Here’s what happens when you attempt to photograph an exclusive event occurring in / around the Harajuku area’s Tamagotchi store—an employee of the store will give you the big “no” while a cop tries to decide whether or not to yell at you. They were firm but polite. Those folks crowded around the window, they showed up so early—don’t cheapen their experience!
This is the interior of a Disk Union, a record store chain that has twenty or so locations around Tokyo. Every one I visited was crammed with stock just like this. Found lotsa rare greatness here but the favorite record shop I visited is Recofan (which is just one outlet in a mall) only because it has the largest, most varied (and cheapest) used section.
Some concepts are universal, like fishing programs on Saturday morning television. This woman was very excited to have caught her little buddy here. Later that day I watched a dubbed version of The Rocketeer. That film may have been a bigger hit Stateside had they sold it as a Japanese property.
I cannot lie: I ate at KFC in Japan. The chicken is prepared for an Eastern palette. It’s lighter, thinner, less “down home” (in the parlance of U.S. comfort food). Still plenty of grease, though. Yes, this particular location has an actual bar. You need a craft beer with your biscuits and gravy?
I don’t know what this is all about. I guess you can live out all your Nintendo fantasies in Tokyo, even as Captain America and Cookie Monster.
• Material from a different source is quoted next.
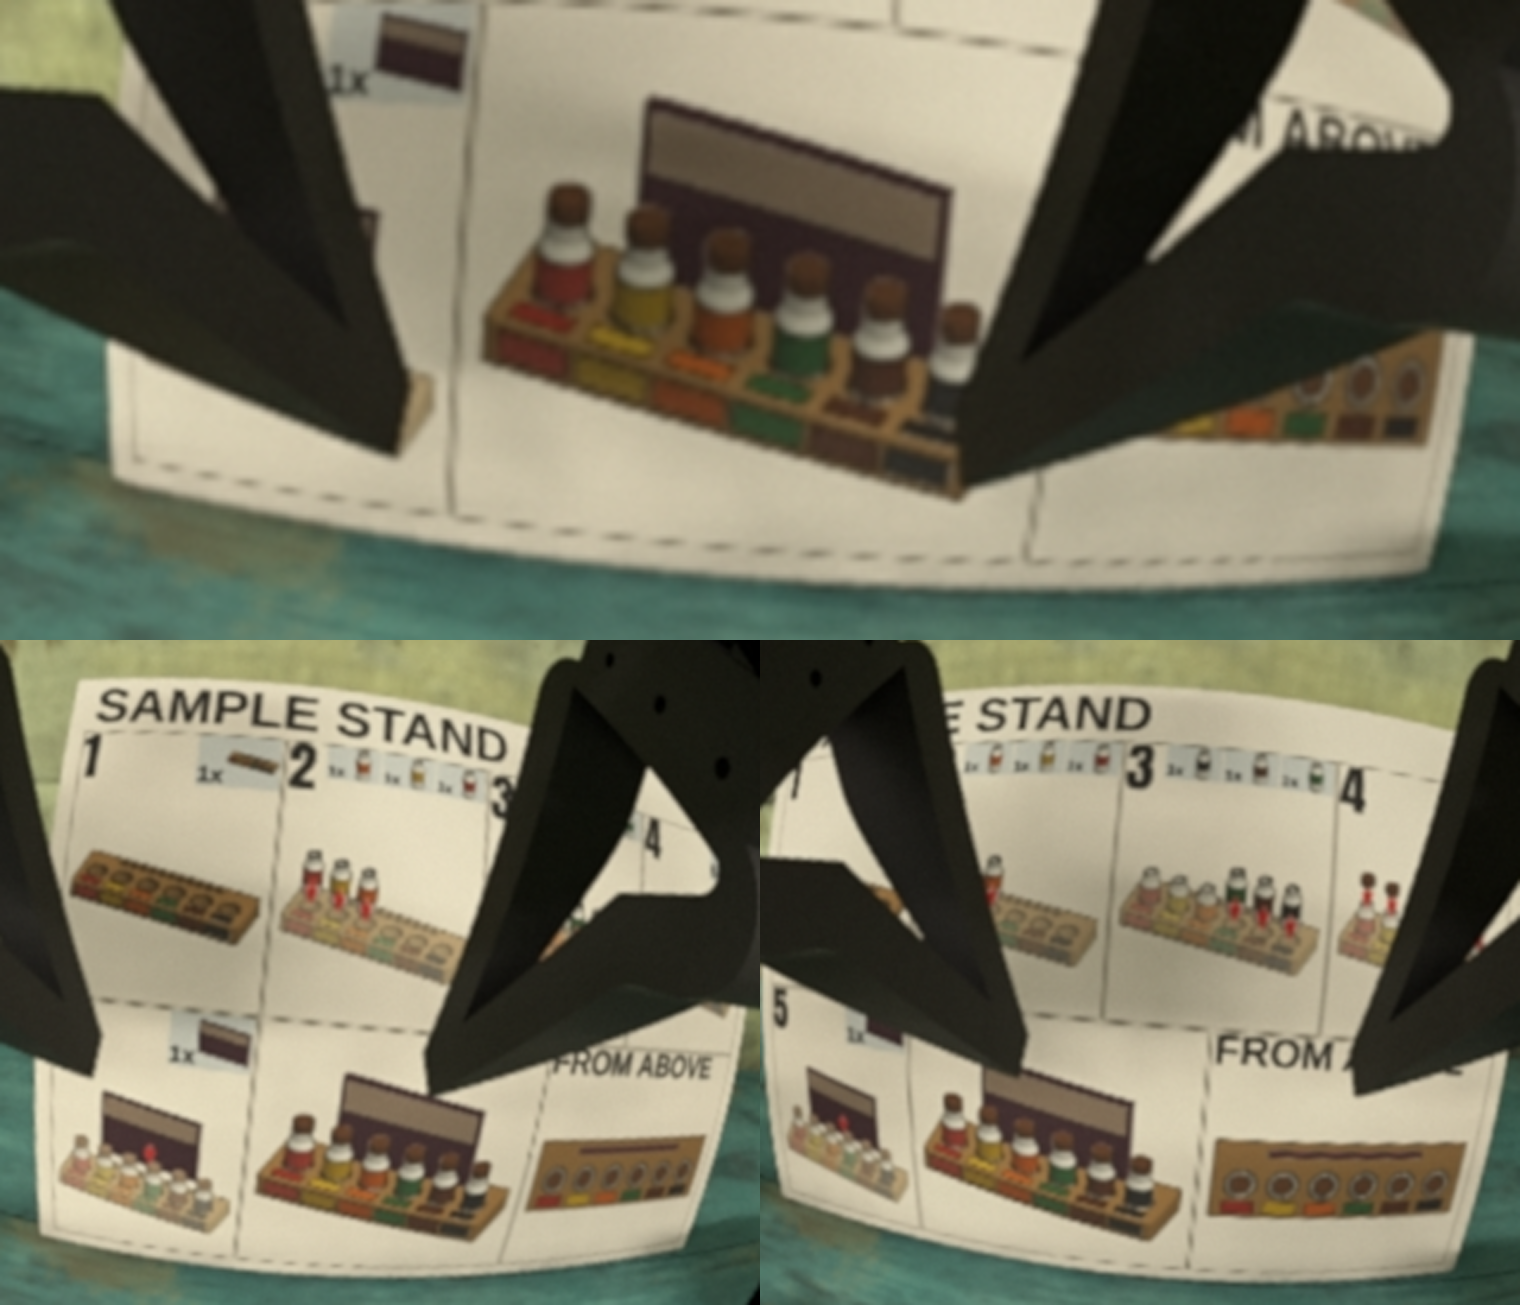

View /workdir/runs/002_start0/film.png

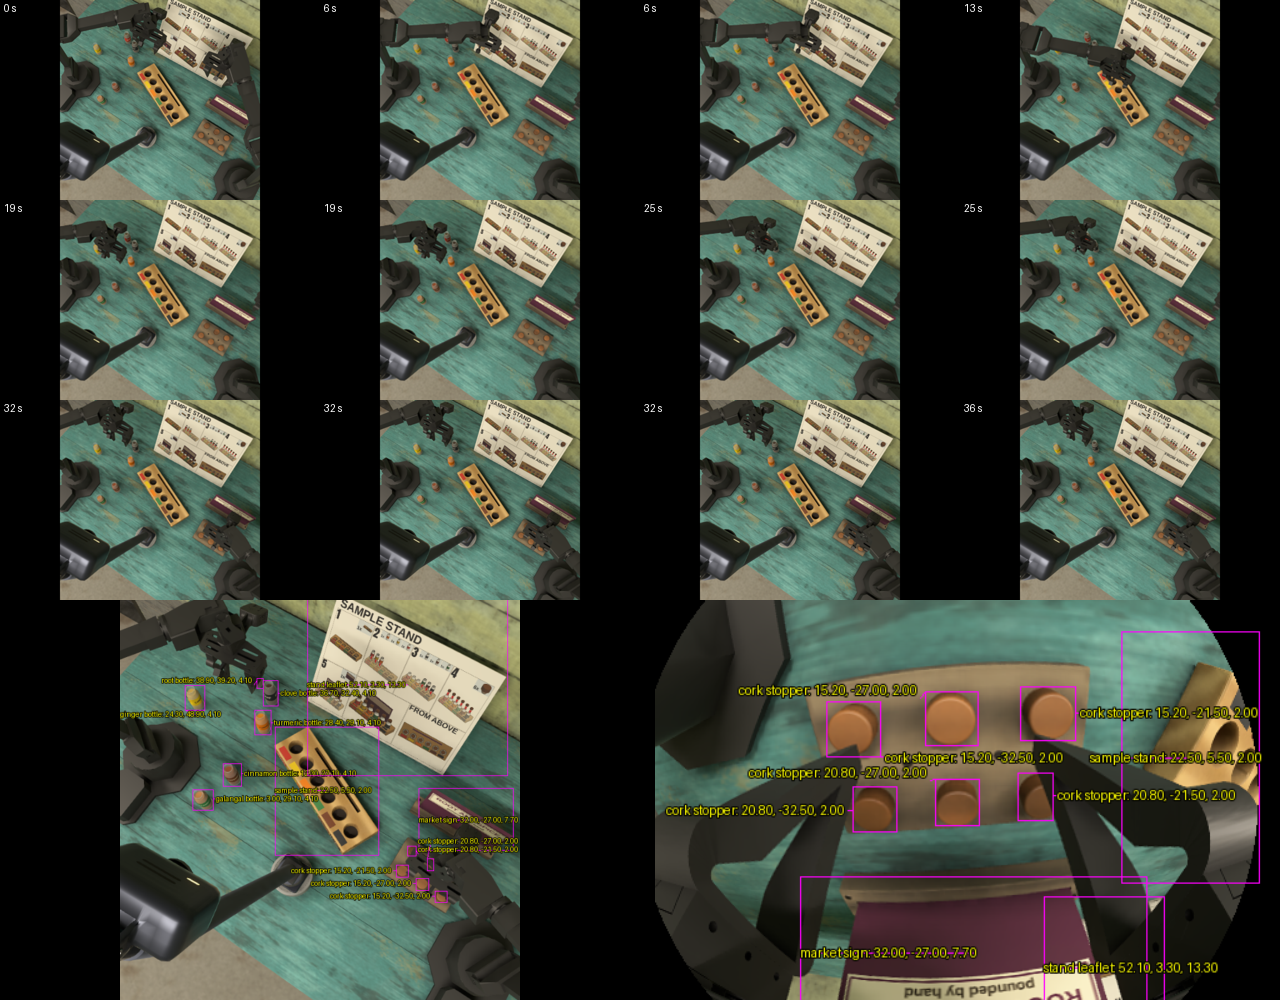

All the excitement of Doritos without the excitement! This is good place to mention if you’re out in Tokyo and you need help or directions, the average Japanese citizen would love to assist you but conversational English skills are rare. Learn to say “I’m sorry, I don’t speak Japanese, do you understand English?” in Japanese and conclude interactions with a bow (luckily some words, like “coffee” and “Barack Obama,” transcend cultural barriers).
The kitchen / office of my sublet in the Shinjuku neighborhood. Figuring out the microwave wasn’t easy but I eventually sorted out how to properly heat a dumpling soup from 7-Eleven (surprisingly high quality). Did I mention the jet lag from the U.S. to Tokyo? It’s Herculean. If there’s a secret to conquering it I still don’t know. Spent many hours standing around this room in a daze.